В результате эрозия ментальной конструкции преодоления страданий, начавшаяся под давлением индустриализма, не только размывала базовый компромисс, стягивавший воедино страну, но и наносила удар по самому ядру идентичности сообщества советских людей. Это быстро проявилось в виде кризиса единого исторического нарратива. Понятно, что официальная наука и идеология стояли на страже канонизированной версии национальной истории, и здесь какие-либо трансформации оставались невозможными. Однако в школьном историческом образовании кризисные явления можно было наблюдать воочию. Героизированная версия истории, в которой акцент делался на событиях, связанных с великими свершениями соотечественников, преодолевавших страдания на поле брани и в мирной жизни, все меньше воспринималась учениками. Она казалась застывшей и в значительной степени лживой. Поколение тех, кто был школьником в 1970-1980-е гг., до сих пор с раздражением вспоминает уроки истории в советской школе периода «застоя»: казенный патриотизм, отдающий пустым пафосом и, главное, кажущийся чем-то не имеющим никакого отношения к реальности. Непонимание, граничащее с латентным неприятием, вызывал и забронзовевший образ Великой Отечественной войны, следствием чего стало «нарастание негативных тенденций в восприятии войны в массовом историческом сознании».89
Отсюда — пышно расцветшая склонность к профанации национальной истории, ее ключевых моментов, игравших критически важную роль в рамках официального советского исторического нарратива. Наиболее яркое ее проявление — бесчисленные анекдоты про поручика Ржевского, Ленина, Чапаева, Штирлица и т. д., получившие широкое распространение в массах на излете брежневской эпохи.Советская школа и официальная наука продолжали тиражировать единообразные учебники истории. Однако вся эта система, которая должна поддерживать и воспроизводить базовый общественный консенсус, работала вхолостую. Социальная функция школьного исторического образования оказалась утеряна, а сам единый исторический нарратив, некогда скреплявший сообщество советских людей, оторвался от реальности, которая стала восприниматься людьми в ином свете. Именно здесь кроются корни того неприятия значительной частью общественного мнения самой возможности создания единого учебника истории, с которым столкнулось руководство страны. Многие представители российской интеллектуальной элиты, социализировавшиеся в позднесоветское время, все еще находятся под влиянием личного негативного опыта приобщения к оторвавшемуся от общественных запросов историческому нарративу. Именно в этом свете стоит рассматривать их сегодняшнюю реакцию на попытки восстановить в общественном сознании единое видение национальной истории.
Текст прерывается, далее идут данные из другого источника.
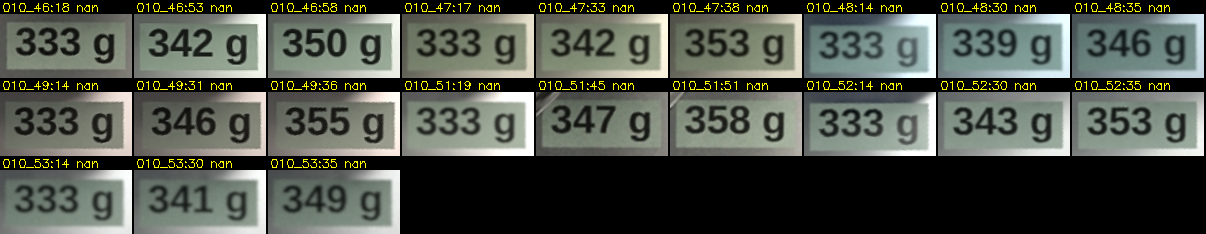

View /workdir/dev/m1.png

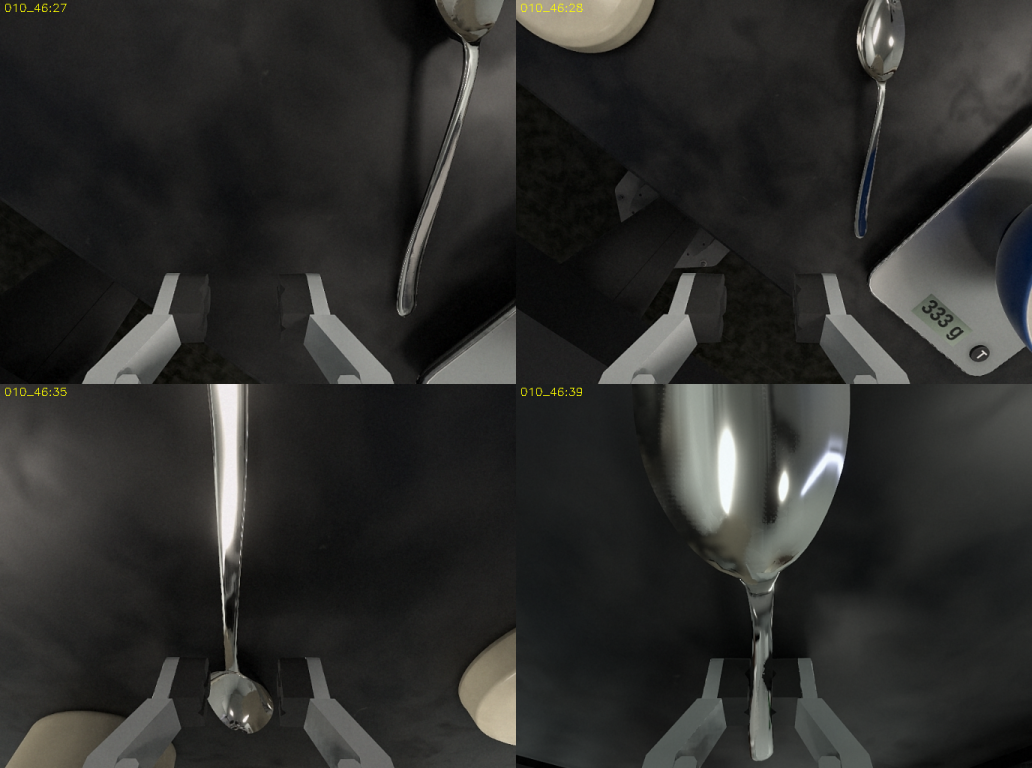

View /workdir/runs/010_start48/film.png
То, сколь причудливым образом могут преломляться коллективные представления о прошлом человеческого сообщества в условиях отсутствия базового социального консенсуса по вопросам его развития, наглядно демонстрирует опыт постсоветской России. Процесс активного разложения утратившего идейную скрепу советского общества сопровождался быстрым распадом уже серьезно дискредитированного официального исторического нарратива. Ослабление политического контроля над информационным полем и наукой практически сразу привело к революции в сфере изложения и изучения отечественной истории. Как грибы после дождя, стали появляться новые научные, квазинаучные и публицистические трактовки прошлого страны. В большинстве случаев критерием их оценки обществом являлась степень их отличия от официальной советской версии истории: чем категоричнее автор порывал со старым видением того или иного факта прошлого, тем он казался объективнее. Вопреки тому, о чем писали в газетах, очень часто ни о каком восстановлении исторической истины речь не шла. Люди просто с удовольствием избавлялись от опостылевшей им версии коллективной памяти, которая фактически умерла, осталась формой без содержания.
Однако на месте демонтированного социального фундамента единого исторического нарратива новый так и не возник. Эта ситуация смещения реальности запустила невиданный по силе процесс деформации коллективной памяти бывшего сообщества советских людей. В сфере исторического знания началась настоящая анархия. Первый и самый мощный удар был нанесен по ключевым системообразующим «местам памяти» советского человека. Таковых, согласно исследованиям социологов имелось три: Октябрьская революция 1917 г., Великая Отечественная война 1941-1945 гг. и полет Юрия Гагарина в космос в 1961 г.90
Количество научных и квазинаучных работ, вышедших в свет в конце 1980 — начале 1990-х гг., в которых приход к власти большевиков объяснялся поддержкой лондонских банкиров и германского генштаба с пересказом истории о пломбированном вагоне, не поддается исчислению. Не столь многочисленными, но не менее характерными были тексты, «развенчивавшие» историческое значение полета Ю. Гагарина.